Album-Doppel: Michael Jackson – Weird Al’ Yankovic

Bad Guy, Bad Guy

Es gibt nicht nur Coverversionen von Songs. „Gecovert“ werden auch Plattenhüllen. Das gecoverte Cover: Ist es witzige Anspielung, respektvolle Verehrung oder Parodie – oder hat es einen tieferen Sinn?

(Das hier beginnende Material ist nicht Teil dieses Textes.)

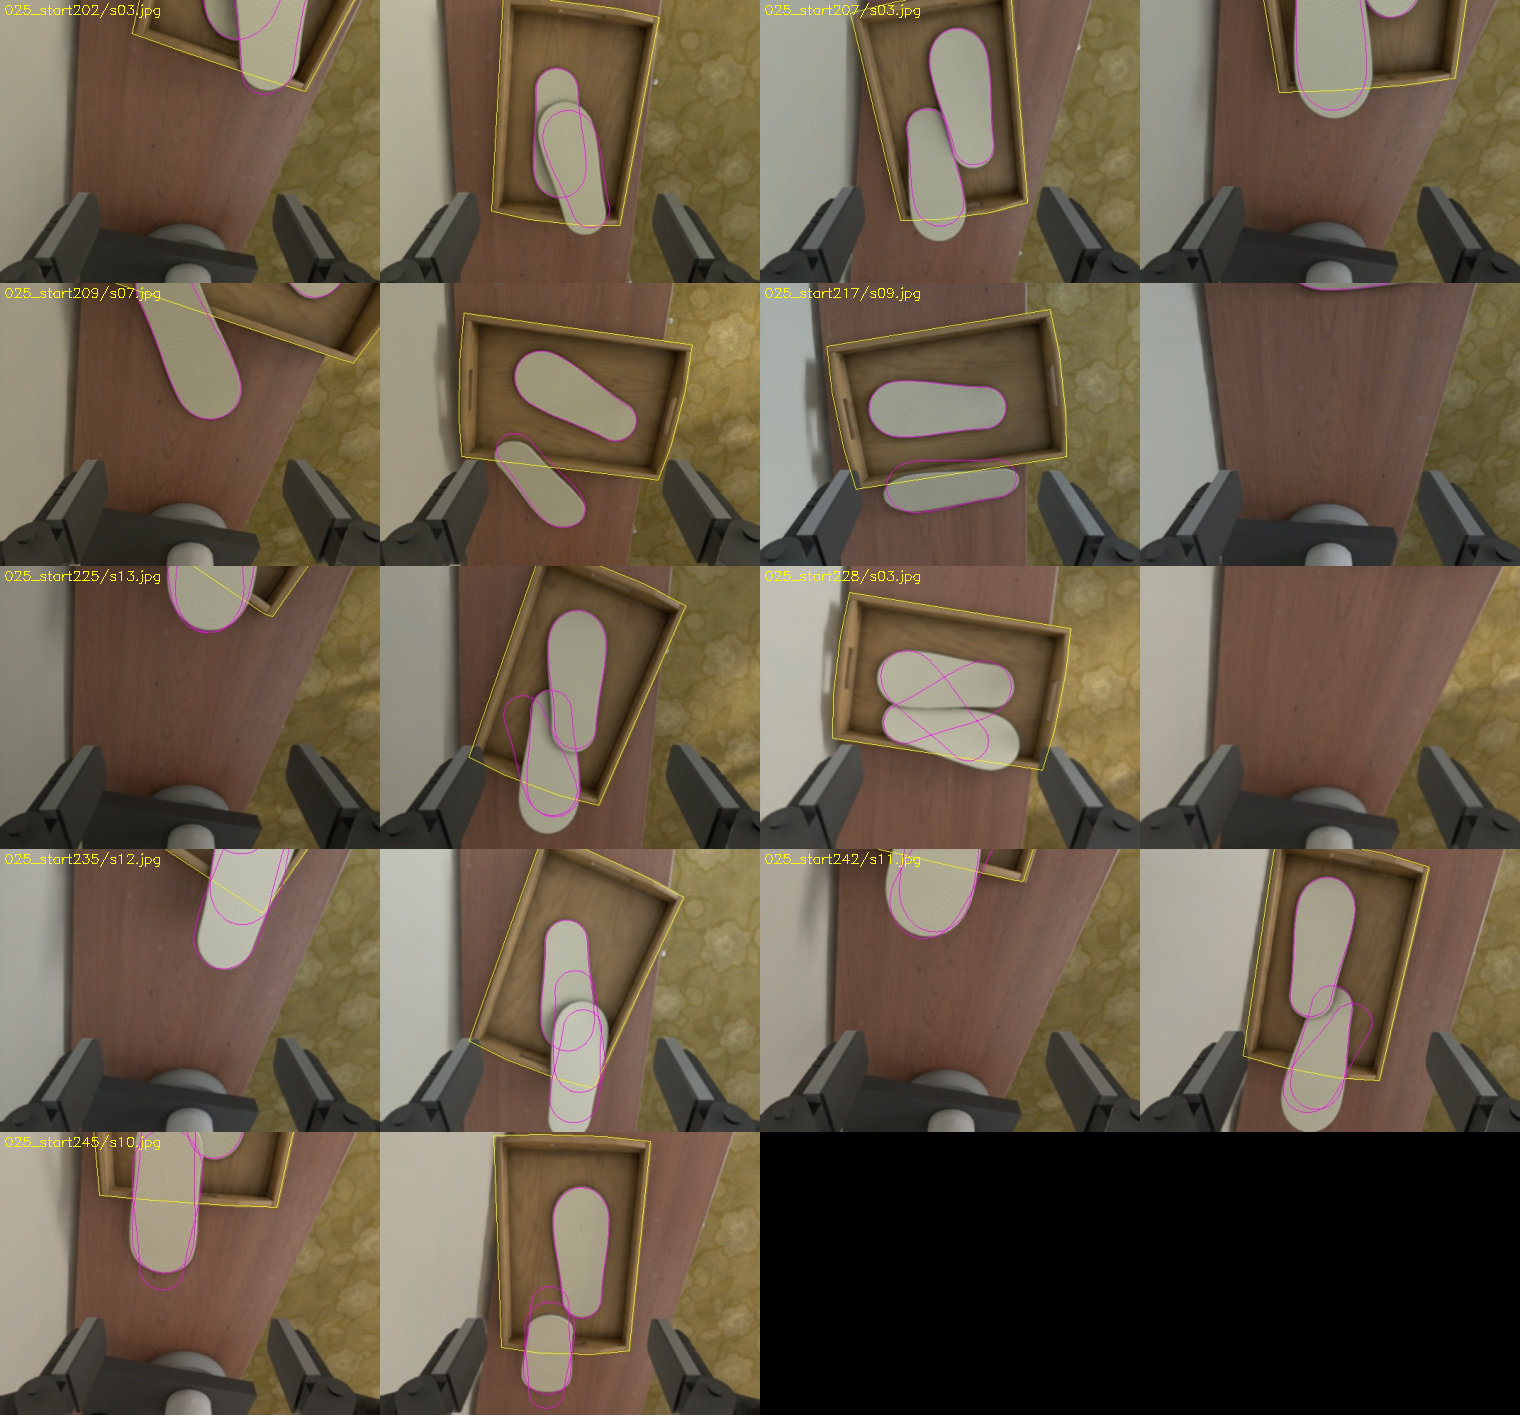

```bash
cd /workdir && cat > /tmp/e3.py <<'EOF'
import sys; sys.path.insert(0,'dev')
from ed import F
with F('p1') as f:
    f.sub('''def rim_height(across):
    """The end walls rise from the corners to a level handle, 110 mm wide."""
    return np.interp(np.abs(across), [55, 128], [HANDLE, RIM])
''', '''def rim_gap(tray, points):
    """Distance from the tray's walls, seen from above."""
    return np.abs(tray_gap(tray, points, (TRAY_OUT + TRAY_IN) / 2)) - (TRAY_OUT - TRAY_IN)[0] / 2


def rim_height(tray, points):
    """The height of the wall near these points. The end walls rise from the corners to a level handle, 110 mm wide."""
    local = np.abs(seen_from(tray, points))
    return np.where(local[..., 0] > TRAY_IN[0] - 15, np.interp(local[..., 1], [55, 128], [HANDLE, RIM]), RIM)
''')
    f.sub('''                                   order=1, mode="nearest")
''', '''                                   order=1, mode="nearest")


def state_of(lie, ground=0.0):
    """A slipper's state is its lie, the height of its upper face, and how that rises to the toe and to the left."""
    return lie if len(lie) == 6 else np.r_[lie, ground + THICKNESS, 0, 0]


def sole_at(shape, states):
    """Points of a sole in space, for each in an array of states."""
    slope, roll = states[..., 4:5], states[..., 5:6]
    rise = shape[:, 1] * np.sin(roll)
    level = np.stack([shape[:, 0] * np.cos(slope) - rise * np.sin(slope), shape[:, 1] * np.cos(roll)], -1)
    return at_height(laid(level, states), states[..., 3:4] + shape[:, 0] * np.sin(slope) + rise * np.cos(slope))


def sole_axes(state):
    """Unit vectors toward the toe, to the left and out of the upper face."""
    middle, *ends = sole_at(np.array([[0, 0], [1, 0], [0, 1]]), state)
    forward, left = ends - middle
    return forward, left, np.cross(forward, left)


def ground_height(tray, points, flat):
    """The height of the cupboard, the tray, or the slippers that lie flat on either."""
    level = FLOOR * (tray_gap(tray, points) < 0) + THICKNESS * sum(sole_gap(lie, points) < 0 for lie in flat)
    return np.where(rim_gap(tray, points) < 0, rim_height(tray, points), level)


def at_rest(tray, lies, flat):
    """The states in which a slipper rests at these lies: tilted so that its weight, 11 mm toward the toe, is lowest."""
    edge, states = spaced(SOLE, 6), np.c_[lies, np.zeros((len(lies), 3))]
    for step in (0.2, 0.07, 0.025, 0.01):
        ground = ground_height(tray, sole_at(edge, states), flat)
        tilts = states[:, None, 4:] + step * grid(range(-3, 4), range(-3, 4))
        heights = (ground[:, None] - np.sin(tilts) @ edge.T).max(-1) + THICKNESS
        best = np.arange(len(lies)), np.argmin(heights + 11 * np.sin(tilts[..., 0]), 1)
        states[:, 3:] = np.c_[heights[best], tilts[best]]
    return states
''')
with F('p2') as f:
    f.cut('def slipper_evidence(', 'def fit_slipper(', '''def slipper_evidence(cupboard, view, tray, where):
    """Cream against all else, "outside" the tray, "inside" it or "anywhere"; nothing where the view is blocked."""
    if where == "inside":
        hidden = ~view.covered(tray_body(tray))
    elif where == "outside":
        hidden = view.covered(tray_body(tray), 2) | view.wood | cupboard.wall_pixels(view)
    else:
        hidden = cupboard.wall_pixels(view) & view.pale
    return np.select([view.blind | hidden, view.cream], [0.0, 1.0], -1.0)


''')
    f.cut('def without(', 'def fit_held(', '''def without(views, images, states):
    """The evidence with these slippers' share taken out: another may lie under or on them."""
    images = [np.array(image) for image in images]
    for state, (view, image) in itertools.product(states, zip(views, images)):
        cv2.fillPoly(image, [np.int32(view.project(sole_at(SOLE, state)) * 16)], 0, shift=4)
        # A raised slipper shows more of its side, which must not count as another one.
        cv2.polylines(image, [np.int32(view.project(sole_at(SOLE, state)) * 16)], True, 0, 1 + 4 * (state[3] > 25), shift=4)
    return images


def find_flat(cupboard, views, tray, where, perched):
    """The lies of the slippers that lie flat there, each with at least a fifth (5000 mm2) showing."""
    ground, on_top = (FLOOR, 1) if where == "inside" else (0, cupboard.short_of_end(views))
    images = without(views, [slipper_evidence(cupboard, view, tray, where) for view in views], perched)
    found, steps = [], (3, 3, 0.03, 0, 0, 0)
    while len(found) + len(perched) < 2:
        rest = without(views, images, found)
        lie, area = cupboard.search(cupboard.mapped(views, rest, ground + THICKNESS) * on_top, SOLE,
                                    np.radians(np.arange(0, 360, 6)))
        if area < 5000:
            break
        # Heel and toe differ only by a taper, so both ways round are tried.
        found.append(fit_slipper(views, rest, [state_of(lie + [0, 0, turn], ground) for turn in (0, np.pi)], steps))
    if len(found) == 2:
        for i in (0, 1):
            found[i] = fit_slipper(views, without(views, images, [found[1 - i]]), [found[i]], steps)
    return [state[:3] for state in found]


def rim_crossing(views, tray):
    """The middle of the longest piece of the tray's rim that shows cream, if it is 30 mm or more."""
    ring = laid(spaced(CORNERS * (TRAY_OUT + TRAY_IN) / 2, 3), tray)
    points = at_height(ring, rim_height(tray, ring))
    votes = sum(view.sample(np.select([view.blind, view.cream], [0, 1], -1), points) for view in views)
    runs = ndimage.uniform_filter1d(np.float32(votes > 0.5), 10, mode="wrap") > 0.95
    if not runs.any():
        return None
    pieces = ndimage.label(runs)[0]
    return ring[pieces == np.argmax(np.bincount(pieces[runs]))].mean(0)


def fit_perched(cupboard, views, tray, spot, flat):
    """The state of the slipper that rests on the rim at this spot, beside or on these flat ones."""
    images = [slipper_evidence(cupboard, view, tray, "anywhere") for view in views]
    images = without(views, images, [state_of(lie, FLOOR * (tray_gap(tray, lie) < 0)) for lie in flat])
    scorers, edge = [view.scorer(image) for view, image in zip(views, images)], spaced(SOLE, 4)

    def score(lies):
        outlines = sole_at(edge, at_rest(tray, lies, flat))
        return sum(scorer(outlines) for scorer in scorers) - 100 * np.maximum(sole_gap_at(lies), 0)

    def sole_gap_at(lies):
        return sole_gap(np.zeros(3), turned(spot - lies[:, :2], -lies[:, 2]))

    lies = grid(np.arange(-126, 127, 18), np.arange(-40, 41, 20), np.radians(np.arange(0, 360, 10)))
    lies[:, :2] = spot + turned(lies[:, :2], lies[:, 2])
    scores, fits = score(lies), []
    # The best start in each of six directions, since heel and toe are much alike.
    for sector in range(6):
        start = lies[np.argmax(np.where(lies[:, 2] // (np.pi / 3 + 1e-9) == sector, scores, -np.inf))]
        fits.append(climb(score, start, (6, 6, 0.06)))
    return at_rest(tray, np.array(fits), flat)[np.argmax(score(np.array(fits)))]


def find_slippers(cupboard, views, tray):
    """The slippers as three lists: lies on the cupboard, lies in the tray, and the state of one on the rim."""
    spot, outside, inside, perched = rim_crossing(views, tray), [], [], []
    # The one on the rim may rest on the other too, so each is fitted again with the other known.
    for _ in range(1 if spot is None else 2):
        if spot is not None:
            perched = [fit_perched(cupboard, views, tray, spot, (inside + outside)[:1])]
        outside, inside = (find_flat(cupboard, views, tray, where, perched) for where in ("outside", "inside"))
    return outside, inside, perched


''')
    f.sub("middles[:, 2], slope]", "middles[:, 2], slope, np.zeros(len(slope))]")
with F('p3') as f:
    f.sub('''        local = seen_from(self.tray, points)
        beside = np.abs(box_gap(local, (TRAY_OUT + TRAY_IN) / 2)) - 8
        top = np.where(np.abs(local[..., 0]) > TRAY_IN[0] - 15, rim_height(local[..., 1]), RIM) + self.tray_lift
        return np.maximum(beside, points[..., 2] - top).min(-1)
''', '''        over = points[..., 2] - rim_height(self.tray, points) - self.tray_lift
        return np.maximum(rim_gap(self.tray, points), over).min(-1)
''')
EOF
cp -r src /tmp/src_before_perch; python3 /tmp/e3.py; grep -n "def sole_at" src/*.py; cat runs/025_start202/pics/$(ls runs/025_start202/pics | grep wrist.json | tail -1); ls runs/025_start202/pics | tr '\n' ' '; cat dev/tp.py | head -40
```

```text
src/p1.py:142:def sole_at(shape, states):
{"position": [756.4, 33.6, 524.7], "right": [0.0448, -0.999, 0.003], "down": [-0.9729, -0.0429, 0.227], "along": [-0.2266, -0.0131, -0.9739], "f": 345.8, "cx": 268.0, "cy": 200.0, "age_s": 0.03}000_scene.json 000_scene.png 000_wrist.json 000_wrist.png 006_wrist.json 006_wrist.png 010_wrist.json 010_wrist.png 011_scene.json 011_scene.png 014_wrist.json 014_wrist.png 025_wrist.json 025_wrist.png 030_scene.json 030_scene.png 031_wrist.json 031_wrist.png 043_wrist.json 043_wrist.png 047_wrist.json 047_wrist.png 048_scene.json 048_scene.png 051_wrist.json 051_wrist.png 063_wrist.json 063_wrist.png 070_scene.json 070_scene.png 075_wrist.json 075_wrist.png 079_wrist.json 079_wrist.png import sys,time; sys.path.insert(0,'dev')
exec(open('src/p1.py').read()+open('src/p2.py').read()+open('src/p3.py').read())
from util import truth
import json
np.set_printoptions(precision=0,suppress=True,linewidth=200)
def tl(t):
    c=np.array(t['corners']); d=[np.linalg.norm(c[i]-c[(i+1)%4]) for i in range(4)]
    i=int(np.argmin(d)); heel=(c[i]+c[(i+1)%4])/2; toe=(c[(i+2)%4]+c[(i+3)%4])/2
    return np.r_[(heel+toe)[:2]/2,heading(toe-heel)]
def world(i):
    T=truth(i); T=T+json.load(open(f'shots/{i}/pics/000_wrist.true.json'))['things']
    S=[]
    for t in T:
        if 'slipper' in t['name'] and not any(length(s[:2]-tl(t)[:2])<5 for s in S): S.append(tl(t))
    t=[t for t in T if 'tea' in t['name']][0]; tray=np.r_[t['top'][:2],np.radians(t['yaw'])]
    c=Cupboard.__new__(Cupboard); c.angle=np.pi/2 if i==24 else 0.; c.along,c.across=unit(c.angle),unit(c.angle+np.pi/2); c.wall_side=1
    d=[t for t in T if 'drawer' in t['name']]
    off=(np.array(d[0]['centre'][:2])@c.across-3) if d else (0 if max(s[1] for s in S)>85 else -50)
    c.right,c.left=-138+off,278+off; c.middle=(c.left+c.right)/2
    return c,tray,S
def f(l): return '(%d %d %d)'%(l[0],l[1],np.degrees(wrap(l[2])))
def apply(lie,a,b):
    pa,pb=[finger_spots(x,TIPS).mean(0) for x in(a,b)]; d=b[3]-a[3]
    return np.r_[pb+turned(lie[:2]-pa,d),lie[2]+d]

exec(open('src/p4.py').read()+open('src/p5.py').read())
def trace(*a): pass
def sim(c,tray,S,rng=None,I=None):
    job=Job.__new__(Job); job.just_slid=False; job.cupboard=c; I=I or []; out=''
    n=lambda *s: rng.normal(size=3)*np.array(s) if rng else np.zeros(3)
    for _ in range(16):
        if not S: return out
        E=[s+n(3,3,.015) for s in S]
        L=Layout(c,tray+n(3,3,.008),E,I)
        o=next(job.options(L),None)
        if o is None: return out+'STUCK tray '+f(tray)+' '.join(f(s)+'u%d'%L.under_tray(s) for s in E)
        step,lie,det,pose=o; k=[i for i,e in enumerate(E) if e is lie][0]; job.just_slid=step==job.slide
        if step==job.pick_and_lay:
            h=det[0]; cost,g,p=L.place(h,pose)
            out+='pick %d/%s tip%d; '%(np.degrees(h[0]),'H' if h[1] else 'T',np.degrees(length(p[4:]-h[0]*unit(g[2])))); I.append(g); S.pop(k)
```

Fünf Jahre nach Thriller konnte ein neues Michael-Jackson-Album nichts anderes werden als ein Riesen-Hit. Als Bad im Sommer 1987 erschien, war Jacko auf dem Höhepunkt seiner Popularität, der unumstrittene King of Pop. Nur Prince hat man damals noch mit ihm verglichen. Begleitet wurde die Veröffentlichung denn auch von den allerhöchsten Erwartungen – ein Smash-Album mit Ansage. Praktisch jeder Song daraus wurde zum Single-Hit, es gab keinen Lückenfüller. Sogar ernsthafte Menschen nahmen das Album zur Kenntnis, obwohl es doch nur poppige Dance-Music war. Aber es war eben Dance-Music, die man anhören konnte, weil sie ein neuartiges Gemisch aus R&B, Funk, Soul, Rock und Jazz darstellte. Jazzlegende Quincy Jones war erneut der Produzent, also gab es Bläsersätze, Bläsersoli und Begleitmusiker wie Jimmy Smith, Eric Gale und Paulinho da Costa. Auch Stevie Wonder, der Gitarrist Steve Stevens und der Keyboarder Steve Porcaro wirkten mit.

Michael Jackson - Bad

Michael Jackson – Bad
CD, Epic

Dass sich Bad auf der Höhe der Zeit befand, signalisierte das Albumcover. Da ist keine Spur mehr von der kitschigen Weichzeichner-Optik des Thriller-Albums, vom weißen Las-Vegas-Smoking, von romantischer Pose und romantischem Schriftzug, auch nichts von der weichen Nase und dem Schoko-Teint. Jackos neues, blasses Gesicht reckt sich aus einer schwarzen Straßenjacke mit viel metallenem Krimskrams dran. Er will hier halb Rapper, halb Rocker sein, versucht hart und herausfordernd zu blicken, die rechte Hand geballt. Er mimt den „bad guy“, den gefährlichen Checker. Wer sich an die Gangsta-Rap-Alben von 1987 erinnert, versteht die Anspielung in der Pose. Nur zwei Monate vor Jacksons Album war Bad: Bigger And Deffer von L.L. Cool J erschienen. Der HipHopper trägt darauf eine schwarze Jacke, steht auf einem Auto, lehnt am Zaun eines Schulhofs, blickt herunter in die Kamera. Vielleicht war Jacksons Bad – in Pose und Plattentitel – bereits Hommage und Parodie.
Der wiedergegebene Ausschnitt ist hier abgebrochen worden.